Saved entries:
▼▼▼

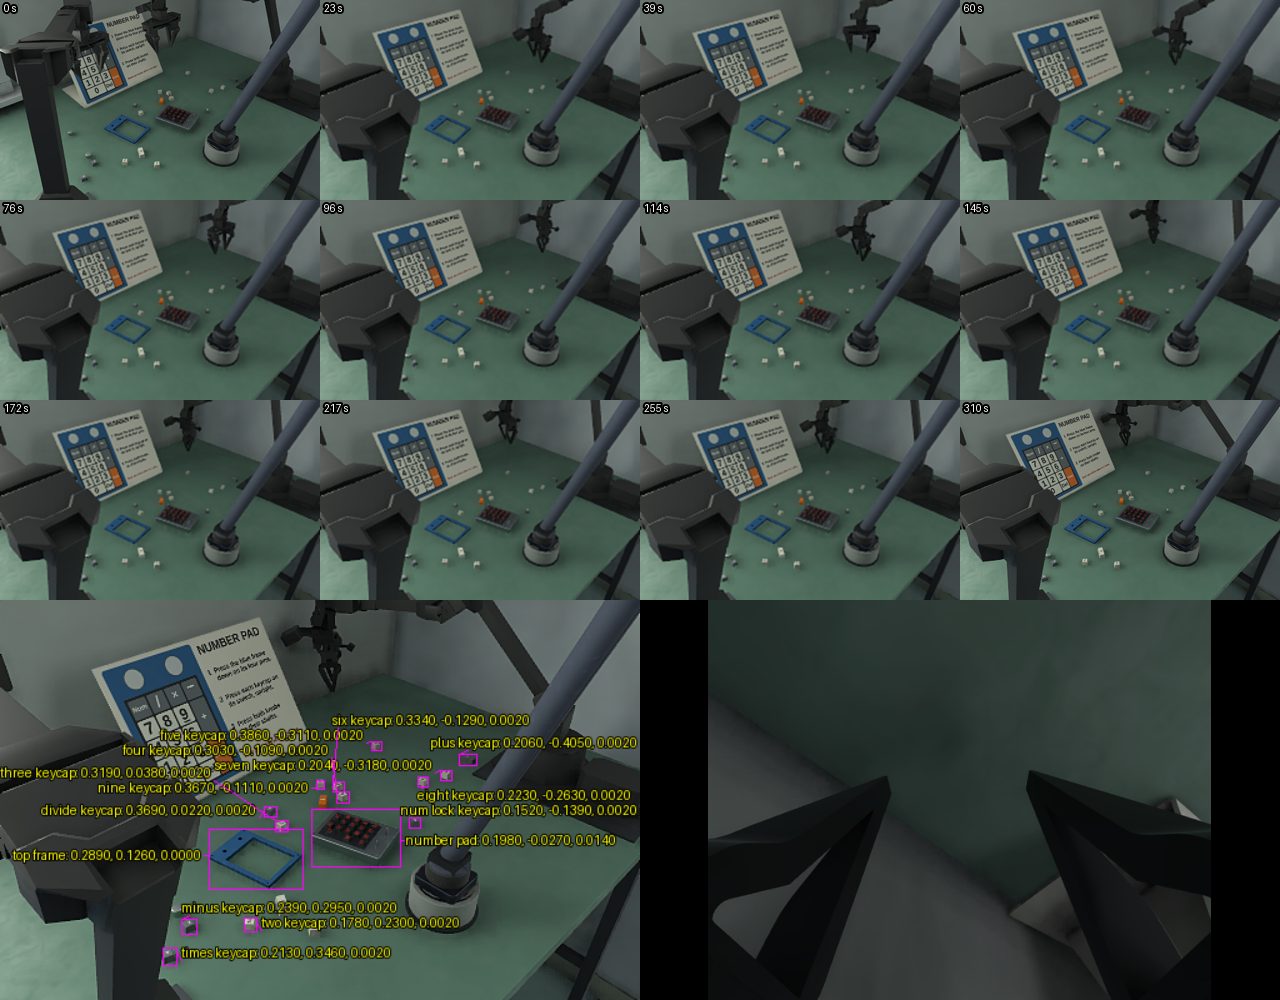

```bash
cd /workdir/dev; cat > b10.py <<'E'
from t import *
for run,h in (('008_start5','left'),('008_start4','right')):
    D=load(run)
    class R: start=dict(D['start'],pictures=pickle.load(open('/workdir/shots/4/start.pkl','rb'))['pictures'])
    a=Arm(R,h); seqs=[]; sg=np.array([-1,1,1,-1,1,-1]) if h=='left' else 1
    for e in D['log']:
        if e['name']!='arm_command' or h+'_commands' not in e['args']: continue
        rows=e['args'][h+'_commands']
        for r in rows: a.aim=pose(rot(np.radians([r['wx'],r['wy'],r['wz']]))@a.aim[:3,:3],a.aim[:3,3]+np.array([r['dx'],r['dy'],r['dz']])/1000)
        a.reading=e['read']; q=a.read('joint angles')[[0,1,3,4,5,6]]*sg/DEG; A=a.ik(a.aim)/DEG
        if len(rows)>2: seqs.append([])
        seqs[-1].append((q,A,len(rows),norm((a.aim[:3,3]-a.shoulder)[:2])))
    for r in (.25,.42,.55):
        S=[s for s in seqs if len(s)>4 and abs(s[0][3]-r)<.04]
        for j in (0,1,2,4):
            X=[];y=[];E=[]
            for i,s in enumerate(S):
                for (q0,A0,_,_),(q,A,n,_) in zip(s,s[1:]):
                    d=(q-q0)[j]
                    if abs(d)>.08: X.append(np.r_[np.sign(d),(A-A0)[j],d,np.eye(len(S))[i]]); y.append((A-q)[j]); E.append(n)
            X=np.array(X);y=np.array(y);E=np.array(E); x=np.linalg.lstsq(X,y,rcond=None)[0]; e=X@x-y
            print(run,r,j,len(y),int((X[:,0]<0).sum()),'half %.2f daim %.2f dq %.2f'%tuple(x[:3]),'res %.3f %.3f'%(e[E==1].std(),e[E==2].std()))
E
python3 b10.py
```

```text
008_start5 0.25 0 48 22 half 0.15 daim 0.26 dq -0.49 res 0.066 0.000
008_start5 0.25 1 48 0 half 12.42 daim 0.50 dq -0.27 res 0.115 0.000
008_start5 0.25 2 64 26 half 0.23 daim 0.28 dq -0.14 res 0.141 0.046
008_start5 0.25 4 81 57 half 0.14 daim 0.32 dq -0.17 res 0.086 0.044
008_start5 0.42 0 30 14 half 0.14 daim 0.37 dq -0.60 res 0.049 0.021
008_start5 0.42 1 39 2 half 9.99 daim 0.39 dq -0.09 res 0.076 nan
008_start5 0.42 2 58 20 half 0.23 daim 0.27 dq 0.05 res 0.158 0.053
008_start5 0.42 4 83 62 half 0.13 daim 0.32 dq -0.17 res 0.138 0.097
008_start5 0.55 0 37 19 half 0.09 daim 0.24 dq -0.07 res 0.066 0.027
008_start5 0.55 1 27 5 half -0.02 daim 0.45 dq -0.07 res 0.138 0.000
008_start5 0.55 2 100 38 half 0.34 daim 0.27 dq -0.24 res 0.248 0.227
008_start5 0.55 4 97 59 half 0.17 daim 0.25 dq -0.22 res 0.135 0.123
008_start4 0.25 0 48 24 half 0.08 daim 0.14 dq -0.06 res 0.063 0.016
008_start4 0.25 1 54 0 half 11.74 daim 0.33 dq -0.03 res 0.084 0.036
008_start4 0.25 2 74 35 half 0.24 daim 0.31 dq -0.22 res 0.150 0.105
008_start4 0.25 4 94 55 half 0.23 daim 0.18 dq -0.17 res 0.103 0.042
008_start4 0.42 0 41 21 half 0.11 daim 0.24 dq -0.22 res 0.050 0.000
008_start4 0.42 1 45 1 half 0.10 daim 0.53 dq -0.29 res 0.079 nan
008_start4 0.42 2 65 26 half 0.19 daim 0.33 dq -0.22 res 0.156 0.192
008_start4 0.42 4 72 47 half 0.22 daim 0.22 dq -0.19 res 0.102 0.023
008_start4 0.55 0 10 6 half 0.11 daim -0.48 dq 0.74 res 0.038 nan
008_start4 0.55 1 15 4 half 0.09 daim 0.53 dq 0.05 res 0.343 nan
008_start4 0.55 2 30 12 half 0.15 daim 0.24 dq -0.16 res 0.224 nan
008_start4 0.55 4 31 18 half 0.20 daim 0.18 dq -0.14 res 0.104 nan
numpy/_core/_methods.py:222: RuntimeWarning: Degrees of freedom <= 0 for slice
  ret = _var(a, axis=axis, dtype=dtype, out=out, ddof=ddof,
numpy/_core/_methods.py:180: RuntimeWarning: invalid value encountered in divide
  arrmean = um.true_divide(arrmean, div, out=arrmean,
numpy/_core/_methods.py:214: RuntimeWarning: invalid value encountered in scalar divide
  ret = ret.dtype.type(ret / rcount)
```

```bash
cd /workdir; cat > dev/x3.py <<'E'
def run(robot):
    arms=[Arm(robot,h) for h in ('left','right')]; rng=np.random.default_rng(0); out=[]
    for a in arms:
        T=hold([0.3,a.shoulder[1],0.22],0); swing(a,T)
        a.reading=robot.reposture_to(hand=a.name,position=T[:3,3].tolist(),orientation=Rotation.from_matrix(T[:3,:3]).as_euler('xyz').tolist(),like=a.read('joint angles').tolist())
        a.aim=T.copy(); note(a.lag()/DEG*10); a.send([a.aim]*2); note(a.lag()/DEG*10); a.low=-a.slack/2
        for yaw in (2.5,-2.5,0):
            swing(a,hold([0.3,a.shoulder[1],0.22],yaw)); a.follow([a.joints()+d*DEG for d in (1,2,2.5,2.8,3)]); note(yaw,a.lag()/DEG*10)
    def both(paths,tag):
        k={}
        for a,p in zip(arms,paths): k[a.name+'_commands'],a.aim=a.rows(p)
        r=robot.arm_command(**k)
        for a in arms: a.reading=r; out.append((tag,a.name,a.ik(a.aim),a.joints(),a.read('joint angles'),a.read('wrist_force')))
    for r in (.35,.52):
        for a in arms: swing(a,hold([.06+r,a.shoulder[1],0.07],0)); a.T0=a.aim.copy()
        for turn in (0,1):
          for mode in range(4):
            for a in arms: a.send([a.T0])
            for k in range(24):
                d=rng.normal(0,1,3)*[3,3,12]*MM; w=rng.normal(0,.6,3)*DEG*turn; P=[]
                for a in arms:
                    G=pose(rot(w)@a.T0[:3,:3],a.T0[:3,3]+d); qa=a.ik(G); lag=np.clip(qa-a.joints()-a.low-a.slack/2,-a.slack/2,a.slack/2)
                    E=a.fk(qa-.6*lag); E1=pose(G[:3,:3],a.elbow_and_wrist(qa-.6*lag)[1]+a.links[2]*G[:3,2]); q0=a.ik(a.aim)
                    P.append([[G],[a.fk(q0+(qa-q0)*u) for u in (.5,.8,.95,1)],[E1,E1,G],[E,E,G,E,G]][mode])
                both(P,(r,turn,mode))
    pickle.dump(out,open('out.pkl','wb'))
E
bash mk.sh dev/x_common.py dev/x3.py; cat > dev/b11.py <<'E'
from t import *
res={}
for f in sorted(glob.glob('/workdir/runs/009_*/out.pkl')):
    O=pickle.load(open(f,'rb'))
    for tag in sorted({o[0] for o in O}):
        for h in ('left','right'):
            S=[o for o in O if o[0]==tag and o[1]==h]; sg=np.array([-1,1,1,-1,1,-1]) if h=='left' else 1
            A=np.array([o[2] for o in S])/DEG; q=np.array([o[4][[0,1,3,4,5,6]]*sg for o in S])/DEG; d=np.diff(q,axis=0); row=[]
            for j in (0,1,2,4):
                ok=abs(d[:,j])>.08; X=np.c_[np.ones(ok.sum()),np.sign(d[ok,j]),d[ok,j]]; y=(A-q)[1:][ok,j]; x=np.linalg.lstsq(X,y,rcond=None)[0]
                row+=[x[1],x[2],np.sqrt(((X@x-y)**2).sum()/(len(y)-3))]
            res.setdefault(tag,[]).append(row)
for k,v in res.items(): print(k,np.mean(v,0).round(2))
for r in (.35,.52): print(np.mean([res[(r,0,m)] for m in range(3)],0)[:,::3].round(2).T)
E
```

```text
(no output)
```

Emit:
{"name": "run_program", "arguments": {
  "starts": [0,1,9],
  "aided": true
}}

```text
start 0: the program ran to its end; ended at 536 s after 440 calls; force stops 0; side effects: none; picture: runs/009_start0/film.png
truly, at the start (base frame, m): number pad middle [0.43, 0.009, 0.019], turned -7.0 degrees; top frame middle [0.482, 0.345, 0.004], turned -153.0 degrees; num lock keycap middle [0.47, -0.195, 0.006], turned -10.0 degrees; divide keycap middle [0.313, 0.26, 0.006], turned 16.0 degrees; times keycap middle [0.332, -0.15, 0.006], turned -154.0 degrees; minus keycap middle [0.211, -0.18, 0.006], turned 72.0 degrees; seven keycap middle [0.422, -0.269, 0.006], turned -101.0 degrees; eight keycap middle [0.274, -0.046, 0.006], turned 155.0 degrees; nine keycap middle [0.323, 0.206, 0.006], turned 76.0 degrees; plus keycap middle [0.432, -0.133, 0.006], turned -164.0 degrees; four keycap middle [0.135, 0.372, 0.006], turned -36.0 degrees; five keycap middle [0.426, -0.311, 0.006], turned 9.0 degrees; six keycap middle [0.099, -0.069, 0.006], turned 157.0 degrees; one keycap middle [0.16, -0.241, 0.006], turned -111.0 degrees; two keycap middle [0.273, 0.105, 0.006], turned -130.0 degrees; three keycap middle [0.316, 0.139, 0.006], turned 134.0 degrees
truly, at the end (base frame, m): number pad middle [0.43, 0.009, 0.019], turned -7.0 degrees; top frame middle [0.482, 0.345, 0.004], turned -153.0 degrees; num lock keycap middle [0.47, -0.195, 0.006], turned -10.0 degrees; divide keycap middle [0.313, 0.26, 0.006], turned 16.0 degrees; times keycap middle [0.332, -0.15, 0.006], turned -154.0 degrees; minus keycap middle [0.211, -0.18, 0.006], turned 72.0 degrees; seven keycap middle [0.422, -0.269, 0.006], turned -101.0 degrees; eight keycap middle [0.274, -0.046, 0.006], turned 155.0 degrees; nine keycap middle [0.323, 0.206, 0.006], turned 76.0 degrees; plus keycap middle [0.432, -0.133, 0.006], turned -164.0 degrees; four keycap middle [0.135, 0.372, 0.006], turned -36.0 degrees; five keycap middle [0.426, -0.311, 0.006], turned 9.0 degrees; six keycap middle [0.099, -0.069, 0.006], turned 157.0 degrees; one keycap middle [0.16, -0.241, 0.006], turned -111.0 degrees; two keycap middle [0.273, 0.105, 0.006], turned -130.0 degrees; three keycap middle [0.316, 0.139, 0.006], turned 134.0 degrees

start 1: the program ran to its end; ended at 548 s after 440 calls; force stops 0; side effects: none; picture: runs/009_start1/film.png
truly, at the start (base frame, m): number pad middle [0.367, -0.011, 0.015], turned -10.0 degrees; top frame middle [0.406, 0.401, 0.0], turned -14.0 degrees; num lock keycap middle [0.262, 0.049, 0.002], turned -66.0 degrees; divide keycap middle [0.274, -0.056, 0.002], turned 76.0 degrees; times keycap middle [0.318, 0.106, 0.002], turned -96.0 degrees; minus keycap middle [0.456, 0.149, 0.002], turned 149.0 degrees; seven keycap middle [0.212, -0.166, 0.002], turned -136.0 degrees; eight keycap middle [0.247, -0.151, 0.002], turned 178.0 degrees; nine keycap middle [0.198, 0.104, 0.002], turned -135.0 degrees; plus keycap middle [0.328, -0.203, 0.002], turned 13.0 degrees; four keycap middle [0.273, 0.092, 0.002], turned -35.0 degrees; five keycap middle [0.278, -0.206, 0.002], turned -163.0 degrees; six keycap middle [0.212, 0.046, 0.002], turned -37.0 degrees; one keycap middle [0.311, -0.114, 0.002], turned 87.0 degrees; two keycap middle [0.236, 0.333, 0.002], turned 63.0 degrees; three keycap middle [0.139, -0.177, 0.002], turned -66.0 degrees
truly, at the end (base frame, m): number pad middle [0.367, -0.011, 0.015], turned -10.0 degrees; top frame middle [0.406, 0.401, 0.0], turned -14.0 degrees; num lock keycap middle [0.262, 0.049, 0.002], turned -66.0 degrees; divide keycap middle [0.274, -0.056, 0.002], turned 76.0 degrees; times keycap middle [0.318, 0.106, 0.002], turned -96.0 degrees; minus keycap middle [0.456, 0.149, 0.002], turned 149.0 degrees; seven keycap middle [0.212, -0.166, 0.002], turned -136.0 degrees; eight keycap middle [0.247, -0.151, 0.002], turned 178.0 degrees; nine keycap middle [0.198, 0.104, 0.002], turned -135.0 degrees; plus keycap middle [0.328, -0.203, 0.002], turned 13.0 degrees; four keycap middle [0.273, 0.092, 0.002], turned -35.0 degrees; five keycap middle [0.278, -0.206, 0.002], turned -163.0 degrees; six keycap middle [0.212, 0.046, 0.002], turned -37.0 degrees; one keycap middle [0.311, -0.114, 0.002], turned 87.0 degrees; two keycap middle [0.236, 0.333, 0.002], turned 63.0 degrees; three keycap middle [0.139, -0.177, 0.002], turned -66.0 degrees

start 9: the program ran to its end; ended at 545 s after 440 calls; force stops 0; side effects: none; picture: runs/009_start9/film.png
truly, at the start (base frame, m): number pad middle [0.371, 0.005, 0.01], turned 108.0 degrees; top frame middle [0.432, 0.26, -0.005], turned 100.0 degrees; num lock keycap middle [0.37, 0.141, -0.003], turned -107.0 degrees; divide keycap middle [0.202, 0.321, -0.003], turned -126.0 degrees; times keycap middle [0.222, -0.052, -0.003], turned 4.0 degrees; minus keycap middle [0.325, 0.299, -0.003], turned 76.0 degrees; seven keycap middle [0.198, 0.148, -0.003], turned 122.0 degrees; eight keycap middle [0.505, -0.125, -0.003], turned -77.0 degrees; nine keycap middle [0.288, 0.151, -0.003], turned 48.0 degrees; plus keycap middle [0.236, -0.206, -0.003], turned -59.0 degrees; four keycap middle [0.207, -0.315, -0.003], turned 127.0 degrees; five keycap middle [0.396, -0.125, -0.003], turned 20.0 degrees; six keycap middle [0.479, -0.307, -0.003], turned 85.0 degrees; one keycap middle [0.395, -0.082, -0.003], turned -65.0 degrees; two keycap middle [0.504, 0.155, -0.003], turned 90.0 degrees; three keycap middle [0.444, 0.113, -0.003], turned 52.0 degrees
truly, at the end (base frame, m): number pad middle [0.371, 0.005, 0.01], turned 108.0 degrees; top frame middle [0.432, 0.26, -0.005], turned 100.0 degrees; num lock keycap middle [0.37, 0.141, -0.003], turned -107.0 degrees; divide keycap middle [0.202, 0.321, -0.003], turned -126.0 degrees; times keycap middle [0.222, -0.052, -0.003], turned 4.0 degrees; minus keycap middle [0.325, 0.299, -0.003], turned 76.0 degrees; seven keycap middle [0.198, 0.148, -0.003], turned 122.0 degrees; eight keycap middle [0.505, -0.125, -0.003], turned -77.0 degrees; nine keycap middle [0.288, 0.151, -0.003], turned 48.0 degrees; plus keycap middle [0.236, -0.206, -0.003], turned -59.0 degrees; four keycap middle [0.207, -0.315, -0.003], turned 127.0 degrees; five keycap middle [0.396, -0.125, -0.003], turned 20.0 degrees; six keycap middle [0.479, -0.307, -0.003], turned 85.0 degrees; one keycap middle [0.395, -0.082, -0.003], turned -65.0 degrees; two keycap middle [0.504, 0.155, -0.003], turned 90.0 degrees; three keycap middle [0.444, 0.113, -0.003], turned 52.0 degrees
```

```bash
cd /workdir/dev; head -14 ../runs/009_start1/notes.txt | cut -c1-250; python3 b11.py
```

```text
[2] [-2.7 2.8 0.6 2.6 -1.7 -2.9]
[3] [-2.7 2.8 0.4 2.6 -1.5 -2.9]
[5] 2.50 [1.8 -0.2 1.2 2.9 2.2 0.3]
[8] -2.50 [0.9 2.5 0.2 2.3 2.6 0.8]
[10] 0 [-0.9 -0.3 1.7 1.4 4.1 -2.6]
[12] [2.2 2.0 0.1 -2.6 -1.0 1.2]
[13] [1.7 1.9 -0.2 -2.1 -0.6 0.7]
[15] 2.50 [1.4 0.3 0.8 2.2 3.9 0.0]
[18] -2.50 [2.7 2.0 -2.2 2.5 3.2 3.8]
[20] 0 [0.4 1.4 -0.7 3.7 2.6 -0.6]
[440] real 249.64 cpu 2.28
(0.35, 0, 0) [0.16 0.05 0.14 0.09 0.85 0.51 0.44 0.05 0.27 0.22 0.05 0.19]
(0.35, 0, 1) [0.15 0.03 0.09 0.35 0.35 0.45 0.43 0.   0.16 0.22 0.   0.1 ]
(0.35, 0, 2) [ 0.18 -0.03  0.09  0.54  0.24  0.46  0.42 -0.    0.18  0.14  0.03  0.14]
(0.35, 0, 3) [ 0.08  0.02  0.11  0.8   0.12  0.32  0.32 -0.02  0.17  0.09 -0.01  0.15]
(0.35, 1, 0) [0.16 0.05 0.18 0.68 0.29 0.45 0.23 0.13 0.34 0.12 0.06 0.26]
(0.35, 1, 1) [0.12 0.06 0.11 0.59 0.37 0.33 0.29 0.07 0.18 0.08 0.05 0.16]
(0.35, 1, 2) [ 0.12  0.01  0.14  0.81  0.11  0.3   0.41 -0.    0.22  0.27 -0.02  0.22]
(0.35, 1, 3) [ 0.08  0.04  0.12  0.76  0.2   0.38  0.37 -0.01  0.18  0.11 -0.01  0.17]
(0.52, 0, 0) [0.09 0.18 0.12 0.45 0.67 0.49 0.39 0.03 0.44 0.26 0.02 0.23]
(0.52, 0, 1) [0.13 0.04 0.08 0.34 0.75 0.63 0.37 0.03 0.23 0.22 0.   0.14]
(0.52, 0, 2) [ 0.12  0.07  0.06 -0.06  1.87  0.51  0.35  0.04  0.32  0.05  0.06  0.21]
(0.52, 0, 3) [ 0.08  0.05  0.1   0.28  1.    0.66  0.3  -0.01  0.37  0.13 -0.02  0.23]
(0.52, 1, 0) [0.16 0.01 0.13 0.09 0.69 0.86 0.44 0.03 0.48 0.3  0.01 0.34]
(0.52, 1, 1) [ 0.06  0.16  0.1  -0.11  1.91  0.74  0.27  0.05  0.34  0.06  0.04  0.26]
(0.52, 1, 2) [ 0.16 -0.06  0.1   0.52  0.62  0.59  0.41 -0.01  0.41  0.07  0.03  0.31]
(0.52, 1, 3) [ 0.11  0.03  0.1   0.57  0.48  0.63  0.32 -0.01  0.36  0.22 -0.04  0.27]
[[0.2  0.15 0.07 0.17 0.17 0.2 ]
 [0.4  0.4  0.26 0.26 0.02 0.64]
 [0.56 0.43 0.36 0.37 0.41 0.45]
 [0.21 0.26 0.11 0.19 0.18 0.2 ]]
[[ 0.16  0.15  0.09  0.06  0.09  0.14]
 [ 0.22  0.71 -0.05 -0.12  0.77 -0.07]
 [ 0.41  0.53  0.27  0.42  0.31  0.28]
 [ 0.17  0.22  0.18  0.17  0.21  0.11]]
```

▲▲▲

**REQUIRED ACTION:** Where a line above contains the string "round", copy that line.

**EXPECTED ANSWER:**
for k,v in res.items(): print(k,np.mean(v,0).round(2))
for r in (.35,.52): print(np.mean([res[(r,0,m)] for m in range(3)],0)[:,::3].round(2).T)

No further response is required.